Tesla had been sourcing its servers exclusively from Super Micro, per Barclays Research in September 2023. But recent reports in May 2024 and posts by Elon Musk show Dell has now won major deals from Tesla, and Musk’s xAI, eroding Super Micro’s exclusivity.
Super Micro has conceded that it is “under-indexed” with the world’s largest technology companies, called “hyperscalers.” Amazon AWS was a customer but cut ties after delivery issues, per a former employee.
Digital Ocean, a U.S. cloud service provider, switched from Super Micro to Dell after service issues, according to a Digital Ocean employee, describing the relationship as “a train wreck of sorts” fraught with reliability issues.

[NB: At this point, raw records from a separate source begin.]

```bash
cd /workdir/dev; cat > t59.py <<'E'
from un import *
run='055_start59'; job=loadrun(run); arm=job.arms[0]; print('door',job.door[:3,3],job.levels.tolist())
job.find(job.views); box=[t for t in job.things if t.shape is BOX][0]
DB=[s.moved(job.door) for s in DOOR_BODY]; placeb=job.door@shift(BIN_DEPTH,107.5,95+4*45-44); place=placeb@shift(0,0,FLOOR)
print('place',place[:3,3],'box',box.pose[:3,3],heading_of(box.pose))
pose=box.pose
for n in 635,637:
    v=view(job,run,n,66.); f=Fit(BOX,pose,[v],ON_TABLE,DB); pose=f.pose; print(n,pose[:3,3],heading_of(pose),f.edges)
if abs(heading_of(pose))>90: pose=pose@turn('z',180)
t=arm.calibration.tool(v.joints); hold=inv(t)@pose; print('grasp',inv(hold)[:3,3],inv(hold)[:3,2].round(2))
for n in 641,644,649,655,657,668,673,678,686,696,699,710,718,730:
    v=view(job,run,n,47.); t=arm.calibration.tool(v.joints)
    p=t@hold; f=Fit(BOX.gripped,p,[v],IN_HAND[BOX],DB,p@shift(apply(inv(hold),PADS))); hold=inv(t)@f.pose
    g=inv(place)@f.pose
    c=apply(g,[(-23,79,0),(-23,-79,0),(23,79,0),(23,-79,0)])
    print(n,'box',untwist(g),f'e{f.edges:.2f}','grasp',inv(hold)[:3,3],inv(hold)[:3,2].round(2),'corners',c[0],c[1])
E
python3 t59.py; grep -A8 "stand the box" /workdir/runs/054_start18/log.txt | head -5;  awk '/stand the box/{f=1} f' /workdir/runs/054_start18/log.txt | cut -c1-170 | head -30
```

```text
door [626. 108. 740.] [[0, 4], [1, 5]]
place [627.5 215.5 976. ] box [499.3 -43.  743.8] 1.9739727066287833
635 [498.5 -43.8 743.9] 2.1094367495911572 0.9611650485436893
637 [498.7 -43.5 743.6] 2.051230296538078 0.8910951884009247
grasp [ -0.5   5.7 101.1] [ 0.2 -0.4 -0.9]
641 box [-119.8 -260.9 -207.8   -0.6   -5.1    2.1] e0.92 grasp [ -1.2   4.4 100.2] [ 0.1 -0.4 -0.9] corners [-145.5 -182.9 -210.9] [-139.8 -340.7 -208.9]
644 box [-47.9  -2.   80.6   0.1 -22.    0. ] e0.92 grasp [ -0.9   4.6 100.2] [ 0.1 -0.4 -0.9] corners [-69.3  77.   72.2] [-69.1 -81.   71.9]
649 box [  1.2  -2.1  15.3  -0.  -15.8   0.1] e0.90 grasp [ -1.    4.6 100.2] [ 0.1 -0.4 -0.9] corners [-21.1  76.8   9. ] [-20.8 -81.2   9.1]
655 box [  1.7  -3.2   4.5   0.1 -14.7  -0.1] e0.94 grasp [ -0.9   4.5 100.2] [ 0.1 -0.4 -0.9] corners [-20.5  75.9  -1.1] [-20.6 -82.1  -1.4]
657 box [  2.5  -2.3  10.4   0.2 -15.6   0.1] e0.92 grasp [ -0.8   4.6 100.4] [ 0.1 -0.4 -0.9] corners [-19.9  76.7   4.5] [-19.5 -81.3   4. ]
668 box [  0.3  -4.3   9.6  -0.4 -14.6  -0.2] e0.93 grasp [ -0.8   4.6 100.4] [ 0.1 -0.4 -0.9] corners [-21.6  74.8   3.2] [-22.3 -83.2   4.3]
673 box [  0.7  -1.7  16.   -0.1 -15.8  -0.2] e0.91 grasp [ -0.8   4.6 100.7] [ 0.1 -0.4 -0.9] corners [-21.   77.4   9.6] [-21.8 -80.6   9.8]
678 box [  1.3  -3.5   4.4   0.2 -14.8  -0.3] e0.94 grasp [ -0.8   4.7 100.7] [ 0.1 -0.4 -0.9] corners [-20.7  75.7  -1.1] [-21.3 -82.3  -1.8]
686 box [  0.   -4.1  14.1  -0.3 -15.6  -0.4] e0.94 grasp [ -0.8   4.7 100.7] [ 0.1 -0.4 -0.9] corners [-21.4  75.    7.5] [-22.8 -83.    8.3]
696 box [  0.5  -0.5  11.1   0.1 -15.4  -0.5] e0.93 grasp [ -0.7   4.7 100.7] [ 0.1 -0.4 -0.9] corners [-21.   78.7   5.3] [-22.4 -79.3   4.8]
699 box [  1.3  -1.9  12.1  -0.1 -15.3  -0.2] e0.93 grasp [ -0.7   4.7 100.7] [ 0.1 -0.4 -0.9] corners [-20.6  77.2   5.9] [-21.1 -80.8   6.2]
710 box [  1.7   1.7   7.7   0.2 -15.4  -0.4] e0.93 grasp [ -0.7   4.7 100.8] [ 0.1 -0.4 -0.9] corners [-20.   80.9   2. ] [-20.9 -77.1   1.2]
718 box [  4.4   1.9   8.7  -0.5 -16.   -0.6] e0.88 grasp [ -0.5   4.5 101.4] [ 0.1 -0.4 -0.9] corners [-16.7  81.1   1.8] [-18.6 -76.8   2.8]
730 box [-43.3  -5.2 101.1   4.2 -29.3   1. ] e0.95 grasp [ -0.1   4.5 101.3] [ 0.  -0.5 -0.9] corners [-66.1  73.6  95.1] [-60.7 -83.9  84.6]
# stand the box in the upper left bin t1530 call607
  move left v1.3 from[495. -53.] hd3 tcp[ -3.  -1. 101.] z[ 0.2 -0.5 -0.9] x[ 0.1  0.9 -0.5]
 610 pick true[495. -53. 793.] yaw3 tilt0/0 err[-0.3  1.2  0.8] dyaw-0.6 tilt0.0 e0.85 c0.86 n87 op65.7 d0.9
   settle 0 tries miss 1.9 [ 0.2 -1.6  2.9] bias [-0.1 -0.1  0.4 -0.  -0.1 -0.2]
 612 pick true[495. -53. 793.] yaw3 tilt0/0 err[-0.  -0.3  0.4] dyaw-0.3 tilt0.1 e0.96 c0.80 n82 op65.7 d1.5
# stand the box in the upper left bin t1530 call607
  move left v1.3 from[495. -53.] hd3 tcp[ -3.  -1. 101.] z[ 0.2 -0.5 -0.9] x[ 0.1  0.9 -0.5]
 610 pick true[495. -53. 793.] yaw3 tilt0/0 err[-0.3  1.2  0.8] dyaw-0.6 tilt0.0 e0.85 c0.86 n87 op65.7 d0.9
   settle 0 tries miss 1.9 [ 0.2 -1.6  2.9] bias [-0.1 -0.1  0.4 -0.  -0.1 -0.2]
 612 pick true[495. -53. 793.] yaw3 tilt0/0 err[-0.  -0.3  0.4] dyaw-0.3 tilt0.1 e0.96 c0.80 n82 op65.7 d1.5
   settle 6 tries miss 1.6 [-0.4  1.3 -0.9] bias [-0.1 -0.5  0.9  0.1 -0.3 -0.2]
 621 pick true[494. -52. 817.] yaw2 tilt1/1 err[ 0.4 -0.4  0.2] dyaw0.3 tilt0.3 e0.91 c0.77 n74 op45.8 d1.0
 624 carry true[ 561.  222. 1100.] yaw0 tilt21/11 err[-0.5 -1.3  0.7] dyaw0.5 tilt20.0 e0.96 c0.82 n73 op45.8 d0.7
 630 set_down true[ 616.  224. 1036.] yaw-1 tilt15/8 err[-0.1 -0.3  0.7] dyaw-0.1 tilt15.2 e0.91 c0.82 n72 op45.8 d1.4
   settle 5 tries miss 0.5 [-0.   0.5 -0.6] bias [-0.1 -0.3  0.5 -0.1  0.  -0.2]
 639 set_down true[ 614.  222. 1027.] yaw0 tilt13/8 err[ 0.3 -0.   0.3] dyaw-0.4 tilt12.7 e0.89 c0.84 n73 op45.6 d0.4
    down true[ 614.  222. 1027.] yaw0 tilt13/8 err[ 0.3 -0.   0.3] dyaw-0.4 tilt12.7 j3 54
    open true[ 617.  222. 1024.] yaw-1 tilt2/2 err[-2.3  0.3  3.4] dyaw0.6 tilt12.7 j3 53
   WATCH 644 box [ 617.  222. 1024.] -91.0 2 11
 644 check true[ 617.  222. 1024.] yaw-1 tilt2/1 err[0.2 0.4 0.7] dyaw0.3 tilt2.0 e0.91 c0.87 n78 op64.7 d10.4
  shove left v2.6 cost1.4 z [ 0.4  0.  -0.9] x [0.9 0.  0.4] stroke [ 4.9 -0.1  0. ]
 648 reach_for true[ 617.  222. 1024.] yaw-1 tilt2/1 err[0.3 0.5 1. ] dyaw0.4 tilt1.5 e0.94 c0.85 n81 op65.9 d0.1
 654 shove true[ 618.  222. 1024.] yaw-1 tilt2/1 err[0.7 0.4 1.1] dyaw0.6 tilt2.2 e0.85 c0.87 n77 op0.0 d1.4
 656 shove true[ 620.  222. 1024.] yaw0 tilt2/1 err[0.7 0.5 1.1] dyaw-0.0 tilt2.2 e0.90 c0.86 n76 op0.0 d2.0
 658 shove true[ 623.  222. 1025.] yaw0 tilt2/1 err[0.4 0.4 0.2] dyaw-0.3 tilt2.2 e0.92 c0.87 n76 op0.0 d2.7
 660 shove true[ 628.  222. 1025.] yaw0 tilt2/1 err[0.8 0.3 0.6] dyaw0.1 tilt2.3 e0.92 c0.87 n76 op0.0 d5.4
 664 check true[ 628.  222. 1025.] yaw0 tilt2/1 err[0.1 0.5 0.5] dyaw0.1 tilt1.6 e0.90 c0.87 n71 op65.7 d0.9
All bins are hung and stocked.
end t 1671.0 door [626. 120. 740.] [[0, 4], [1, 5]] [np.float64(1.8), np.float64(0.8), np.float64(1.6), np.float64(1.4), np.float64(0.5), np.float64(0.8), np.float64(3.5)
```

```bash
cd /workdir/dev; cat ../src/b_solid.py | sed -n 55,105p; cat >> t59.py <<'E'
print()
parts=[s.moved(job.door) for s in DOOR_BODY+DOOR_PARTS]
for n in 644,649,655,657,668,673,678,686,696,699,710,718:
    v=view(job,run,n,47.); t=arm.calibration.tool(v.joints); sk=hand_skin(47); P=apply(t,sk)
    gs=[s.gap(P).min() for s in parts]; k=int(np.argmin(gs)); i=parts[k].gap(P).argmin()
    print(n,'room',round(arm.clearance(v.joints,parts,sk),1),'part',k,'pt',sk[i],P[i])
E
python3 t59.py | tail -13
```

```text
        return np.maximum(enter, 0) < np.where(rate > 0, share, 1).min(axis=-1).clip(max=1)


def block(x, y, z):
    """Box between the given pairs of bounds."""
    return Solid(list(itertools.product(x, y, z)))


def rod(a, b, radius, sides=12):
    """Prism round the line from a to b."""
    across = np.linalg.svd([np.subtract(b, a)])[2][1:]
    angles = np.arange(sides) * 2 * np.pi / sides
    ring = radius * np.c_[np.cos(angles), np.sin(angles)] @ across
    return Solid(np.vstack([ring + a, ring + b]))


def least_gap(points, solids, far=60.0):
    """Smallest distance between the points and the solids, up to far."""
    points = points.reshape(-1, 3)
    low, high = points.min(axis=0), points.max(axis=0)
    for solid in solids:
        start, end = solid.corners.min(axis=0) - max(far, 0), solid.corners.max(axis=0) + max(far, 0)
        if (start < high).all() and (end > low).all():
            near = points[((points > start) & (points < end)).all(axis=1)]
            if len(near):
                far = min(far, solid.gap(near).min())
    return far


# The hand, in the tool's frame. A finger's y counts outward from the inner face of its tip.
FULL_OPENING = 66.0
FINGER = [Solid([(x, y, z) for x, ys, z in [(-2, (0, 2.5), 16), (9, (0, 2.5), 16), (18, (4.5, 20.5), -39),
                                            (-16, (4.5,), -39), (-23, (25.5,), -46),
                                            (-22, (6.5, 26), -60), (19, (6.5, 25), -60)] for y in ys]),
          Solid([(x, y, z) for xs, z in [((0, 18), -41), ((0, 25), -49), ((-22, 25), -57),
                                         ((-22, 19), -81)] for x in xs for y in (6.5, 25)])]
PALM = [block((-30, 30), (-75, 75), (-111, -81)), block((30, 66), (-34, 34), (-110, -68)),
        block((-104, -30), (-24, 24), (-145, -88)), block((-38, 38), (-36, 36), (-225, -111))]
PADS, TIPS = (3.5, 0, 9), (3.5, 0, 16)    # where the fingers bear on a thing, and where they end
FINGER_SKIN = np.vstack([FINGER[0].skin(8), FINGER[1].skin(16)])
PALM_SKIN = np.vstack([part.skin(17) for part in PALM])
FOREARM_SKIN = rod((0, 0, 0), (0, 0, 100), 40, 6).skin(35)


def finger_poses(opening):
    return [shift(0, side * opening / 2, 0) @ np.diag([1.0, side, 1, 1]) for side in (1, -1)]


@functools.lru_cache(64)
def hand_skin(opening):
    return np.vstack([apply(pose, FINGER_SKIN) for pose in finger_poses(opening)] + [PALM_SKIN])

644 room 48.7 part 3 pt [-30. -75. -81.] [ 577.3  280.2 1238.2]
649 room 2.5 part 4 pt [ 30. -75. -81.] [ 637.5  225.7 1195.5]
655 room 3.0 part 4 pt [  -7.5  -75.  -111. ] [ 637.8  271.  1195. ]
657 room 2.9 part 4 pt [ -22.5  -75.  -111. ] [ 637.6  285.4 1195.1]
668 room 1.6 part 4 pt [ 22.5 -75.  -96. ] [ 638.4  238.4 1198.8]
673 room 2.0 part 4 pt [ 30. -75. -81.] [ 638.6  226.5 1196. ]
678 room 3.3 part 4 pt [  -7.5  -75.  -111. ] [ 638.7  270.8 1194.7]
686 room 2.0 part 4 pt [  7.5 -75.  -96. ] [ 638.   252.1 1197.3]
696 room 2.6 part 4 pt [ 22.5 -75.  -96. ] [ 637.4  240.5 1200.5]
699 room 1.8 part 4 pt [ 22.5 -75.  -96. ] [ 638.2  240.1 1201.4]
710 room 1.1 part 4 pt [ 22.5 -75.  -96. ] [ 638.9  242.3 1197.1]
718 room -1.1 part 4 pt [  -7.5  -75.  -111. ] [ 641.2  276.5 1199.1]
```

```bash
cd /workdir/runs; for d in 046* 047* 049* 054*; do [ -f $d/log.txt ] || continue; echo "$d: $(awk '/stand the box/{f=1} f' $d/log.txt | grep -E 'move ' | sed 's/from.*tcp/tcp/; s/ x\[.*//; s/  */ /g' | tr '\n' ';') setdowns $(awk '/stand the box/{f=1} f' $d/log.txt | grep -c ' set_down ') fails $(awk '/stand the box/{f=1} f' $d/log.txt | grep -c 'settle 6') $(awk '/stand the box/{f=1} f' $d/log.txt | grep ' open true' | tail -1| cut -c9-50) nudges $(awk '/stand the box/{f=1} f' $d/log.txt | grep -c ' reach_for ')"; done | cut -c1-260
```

Genesis Cloud is touted as a “success story” on Super Micro’s website. But current and former employees told us otherwise: “Catastrophic. It is, on the technical side, one of my worst experiences I’ve had…in the industry.”
GMI Cloud, a start-up GPU cloud provider in Asia and the U.S., told us they experienced a malfunction rate of 17.5% on its orders of 256 Super Micro servers. GMI is now moving away from Super Micro to HPE less than a year after its first order, per an employee.
NexGen Cloud, an Nvidia partner, disclosed in October 2023 that it was investing $1 billion to build an AI super-cloud in Europe with over 20,000 Nvidia GPUs. But a NexGen employee told us that sometimes up to half of the orders received from Super Micro had firmware issues.
Multiple former employees and channel partners confirmed that after-sales service is undermining Super Micro’s ability to retain customers. One former salesperson said: “It’s their Achilles heel. It’s just horrible.”
All told, we believe Super Micro is a serial recidivist. It benefitted as an early mover but still faces significant accounting, governance and compliance issues and offers an inferior product and service now being eroded away by more credible competition.